= Irwin Entertainment =

American television production company

Irwin Entertainment, Inc. is a television production company founded in 2004 by John Irwin. The company is based in Los Angeles, California, and produces entertainment programming that are either scripted, live, or reality television.

== Productions ==

=== VH1 ===
Irwin Entertainment produced a past VH1 reality series about addiction, seasons 1-7 of Celebrity Rehab with Dr. Drew starring Drew Pinsky, Celebrity Rehab with Dr. Drew Reunion Special (2008) and 2 seasons of Sober House (2009). Irwin Entertainment also produced Couples Therapy, the 6th season of which aired during the fall of 2015 on VH1.

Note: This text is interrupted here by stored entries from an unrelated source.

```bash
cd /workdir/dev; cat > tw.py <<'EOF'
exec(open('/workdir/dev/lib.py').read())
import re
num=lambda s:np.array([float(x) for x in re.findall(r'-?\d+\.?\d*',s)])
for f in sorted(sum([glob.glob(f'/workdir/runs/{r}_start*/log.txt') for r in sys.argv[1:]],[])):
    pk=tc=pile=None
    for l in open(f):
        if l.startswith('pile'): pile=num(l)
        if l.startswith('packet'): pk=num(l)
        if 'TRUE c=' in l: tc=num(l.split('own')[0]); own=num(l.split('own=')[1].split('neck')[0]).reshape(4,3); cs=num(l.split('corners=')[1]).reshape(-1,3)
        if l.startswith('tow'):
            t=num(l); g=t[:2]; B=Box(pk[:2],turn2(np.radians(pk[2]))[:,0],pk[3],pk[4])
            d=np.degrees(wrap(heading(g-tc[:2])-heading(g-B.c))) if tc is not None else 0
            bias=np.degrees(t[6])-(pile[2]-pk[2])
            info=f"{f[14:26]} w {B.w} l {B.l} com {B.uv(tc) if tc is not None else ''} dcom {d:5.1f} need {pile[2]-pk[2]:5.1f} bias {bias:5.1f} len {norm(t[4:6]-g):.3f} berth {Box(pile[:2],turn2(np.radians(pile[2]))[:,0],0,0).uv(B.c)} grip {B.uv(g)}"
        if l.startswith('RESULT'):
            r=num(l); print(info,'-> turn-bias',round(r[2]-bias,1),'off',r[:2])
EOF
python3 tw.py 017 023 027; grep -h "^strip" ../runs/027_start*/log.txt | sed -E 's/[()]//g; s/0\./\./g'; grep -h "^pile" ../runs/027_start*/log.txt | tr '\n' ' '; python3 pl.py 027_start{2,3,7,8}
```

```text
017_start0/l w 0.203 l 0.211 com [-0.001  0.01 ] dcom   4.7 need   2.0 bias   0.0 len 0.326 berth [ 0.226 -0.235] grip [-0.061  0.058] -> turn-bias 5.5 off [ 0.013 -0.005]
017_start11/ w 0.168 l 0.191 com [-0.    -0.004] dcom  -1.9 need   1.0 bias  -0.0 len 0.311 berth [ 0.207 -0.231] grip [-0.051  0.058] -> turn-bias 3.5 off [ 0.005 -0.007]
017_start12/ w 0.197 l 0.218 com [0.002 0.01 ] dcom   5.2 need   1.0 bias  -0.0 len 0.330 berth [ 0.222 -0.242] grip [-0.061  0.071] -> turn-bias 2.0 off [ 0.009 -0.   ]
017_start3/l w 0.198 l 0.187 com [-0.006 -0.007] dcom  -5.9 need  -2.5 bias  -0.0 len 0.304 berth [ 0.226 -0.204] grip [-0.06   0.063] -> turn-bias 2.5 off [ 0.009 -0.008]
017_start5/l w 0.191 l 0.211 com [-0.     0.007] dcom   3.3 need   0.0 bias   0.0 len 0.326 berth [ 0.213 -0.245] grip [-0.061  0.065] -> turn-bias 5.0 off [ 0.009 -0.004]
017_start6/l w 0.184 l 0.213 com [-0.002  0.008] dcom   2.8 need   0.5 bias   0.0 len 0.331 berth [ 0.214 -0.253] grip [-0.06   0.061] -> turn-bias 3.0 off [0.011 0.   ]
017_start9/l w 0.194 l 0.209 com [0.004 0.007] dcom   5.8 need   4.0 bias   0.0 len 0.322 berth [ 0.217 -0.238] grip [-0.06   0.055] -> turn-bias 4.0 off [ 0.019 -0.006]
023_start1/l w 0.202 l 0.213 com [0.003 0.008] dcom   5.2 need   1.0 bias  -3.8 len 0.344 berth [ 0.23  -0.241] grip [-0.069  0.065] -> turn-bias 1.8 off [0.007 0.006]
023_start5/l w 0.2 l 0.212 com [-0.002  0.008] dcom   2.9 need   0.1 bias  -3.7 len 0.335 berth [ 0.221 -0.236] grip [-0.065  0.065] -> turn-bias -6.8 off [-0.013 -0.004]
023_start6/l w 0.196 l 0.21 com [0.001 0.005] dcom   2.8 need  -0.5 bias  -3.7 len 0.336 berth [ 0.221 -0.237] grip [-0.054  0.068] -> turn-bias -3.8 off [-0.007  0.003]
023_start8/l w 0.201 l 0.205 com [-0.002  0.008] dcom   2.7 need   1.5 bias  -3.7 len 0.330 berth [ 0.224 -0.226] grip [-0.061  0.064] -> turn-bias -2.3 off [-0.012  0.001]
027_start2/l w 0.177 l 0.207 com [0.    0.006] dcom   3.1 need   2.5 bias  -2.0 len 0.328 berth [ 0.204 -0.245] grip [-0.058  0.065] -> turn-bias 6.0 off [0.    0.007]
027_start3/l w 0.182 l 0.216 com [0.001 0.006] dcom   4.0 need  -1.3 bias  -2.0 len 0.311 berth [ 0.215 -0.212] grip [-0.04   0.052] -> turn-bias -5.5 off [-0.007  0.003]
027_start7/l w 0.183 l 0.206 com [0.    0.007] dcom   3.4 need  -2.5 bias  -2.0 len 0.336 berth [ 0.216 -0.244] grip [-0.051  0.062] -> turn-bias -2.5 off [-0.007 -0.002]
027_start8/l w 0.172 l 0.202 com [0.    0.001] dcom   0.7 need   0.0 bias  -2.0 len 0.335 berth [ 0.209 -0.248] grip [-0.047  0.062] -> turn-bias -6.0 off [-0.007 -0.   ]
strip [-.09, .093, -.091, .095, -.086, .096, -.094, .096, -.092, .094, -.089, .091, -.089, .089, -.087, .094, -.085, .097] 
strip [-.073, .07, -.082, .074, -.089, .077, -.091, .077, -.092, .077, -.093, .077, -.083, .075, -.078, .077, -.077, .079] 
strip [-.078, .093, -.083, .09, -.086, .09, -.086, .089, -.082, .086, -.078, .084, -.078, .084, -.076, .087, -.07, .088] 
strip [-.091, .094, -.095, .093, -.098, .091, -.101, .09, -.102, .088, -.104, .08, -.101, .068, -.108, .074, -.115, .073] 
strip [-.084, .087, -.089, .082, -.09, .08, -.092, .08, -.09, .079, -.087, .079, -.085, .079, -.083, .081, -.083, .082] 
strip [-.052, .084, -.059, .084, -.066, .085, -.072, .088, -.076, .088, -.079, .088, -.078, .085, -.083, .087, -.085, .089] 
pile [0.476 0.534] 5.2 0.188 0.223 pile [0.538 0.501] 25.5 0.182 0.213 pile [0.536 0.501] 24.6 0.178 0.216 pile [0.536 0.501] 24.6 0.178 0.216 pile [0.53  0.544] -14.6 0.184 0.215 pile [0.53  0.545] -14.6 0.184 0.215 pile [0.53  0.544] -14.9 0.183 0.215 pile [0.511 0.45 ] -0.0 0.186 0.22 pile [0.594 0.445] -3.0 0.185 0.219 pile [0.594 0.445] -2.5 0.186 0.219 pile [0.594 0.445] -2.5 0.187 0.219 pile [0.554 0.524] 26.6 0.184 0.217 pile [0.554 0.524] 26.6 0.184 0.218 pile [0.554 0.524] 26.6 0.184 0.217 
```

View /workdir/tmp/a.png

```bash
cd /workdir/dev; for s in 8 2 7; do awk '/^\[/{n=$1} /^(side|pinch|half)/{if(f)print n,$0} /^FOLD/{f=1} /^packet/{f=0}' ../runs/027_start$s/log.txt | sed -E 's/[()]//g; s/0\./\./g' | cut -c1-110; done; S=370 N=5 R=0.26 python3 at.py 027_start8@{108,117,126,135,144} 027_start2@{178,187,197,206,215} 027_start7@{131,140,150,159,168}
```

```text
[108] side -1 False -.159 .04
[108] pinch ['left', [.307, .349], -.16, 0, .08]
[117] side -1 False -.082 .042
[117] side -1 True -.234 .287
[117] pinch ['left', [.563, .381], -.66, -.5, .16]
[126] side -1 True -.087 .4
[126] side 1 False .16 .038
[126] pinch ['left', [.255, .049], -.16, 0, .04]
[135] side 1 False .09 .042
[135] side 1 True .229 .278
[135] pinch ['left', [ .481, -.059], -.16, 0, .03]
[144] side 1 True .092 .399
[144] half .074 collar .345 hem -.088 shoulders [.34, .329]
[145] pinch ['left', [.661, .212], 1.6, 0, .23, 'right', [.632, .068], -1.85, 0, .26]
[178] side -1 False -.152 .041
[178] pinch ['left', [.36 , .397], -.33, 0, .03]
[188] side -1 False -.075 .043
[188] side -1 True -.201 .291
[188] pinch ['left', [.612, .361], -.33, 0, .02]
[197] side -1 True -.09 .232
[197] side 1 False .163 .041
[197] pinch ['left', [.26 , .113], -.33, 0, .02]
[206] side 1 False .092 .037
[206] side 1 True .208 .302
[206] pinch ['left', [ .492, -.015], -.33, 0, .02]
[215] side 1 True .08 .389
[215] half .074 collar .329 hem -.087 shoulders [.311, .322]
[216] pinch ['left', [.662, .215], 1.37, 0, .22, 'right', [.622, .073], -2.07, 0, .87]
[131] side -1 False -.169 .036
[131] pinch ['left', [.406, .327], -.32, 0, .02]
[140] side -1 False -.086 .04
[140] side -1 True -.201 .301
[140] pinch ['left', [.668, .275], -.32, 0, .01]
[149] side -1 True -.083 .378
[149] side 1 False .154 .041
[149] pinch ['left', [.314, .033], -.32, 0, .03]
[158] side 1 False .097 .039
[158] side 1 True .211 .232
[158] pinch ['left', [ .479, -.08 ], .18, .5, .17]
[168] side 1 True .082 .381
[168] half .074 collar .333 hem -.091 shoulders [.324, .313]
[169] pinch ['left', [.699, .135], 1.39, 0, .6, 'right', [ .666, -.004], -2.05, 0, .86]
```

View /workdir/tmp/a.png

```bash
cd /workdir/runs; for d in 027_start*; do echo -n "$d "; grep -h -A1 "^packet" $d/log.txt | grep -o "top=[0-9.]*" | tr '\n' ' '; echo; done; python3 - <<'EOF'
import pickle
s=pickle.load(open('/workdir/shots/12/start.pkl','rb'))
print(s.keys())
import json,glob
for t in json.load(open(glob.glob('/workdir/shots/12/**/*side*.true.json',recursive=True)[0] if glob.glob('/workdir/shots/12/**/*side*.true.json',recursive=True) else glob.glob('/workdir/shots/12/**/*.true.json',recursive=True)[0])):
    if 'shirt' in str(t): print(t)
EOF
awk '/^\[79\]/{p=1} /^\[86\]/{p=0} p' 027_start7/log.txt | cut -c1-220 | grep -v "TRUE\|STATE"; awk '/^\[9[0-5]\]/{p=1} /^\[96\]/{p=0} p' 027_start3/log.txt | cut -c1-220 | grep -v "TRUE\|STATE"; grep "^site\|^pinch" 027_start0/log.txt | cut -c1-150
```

Irwin Entertainment produced the documentary series, Make or Break: The Linda Perry Project, with singer, songwriter, and producer Linda Perry, and showcases her Hollywood studio and her process of re-launching her record label. The series also shows her mentoring a group of young artists. Make or Break: The Linda Perry Project aired during the summer of 2014. The series was nominated for the 2014 GLAAD Award for Outstanding Reality Program.

Irwin Entertainment also produced the series Family Therapy with Dr. Jenn. The series shows five celebrity families as they partake in three weeks of family therapy.

John Irwin and Irwin Entertainment also produced NBC's Must See TV: A Tribute to James Burrows, which premiered to over 5.5 million viewers on February 21, 2016. Cast members from programs such as Friends, Cheers, Frasier, Will & Grace, Taxi, The Big Bang Theory, Mike & Molly, and Two and a Half Men participated in the show.

=== NBC ===
For NBC, the company produced Blake Shelton's Not so Family Christmas, a scripted comedy variety special that aired on December 3, 2012. The variety special won the 2014 WGA Award in the "Comedy/Variety – Music, Awards, Tributes – Specials" category. For his second consecutive year (Dec. 2013, Dec. 2014) John Irwin produced NBC's New Year's Eve with Carson Daly.

The company also produced the first season of A Little Late with Lilly Singh, a late-night talk show.

=== Other productions ===
For Spike (TV network), Irwin Entertainment produced Coaching Bad with retired two-time Super Bowl Champion and Super Bowl MVP Ray Lewis, who participated as a mentor to youth coaches from around the United States. The eight-episode series premiered in January 2015 and followed Ray Lewis along with anger management specialist Dr. Christian Conte as they put nine coaches through an anger management program to change their way of coaching. The coaches, who came from a variety of different sports from all around the country, move into a coaching center in Los Angeles for retraining and reconditioning.

Irwin has produced comedy specials with Nikki Glaser, Kevin Hart, David Spade, Daniel Tosh, John Mulaney, Artie Lange, Neal Brennan, Chris D'Elia, Steve Rannazzisi, Anthony Jeselnik, Nick Swardson, Norm Macdonald, Hannibal Buress, Tracy Morgan, Patton Oswalt, Trevor Noah, Nate Bargatze, Demetri Martin, Chris Hardwick, Patrice O'Neil, and Todd Barry.

Irwin Entertainment has also produced All Jacked Up, a series on CMT hosted by actor C. Thomas Howell. All Jacked Up is about stunts, sports, events and people from around the country, with each episode airing for 30 minutes.

==John Irwin==

John Irwin founded the company after producing several other television programs and specials. Irwin spent four years producing Late Night with Conan O'Brien, two years as a producer for MADtv, and five years as Vice President of Development and Production for Lorne Michaels's Broadway Video.

Irwin Entertainment was also involved in the production of CMT's Barely Famous with The Warren Brothers, and other HBO productions, including Down and Dirty with Jim Norton, Brave New Voices, several comedy specials including Jim Norton - Monster Rain, D.L Hughley – Unapologetic, Dave Attell – Captain Miserable and Bob Saget - That Ain't Right.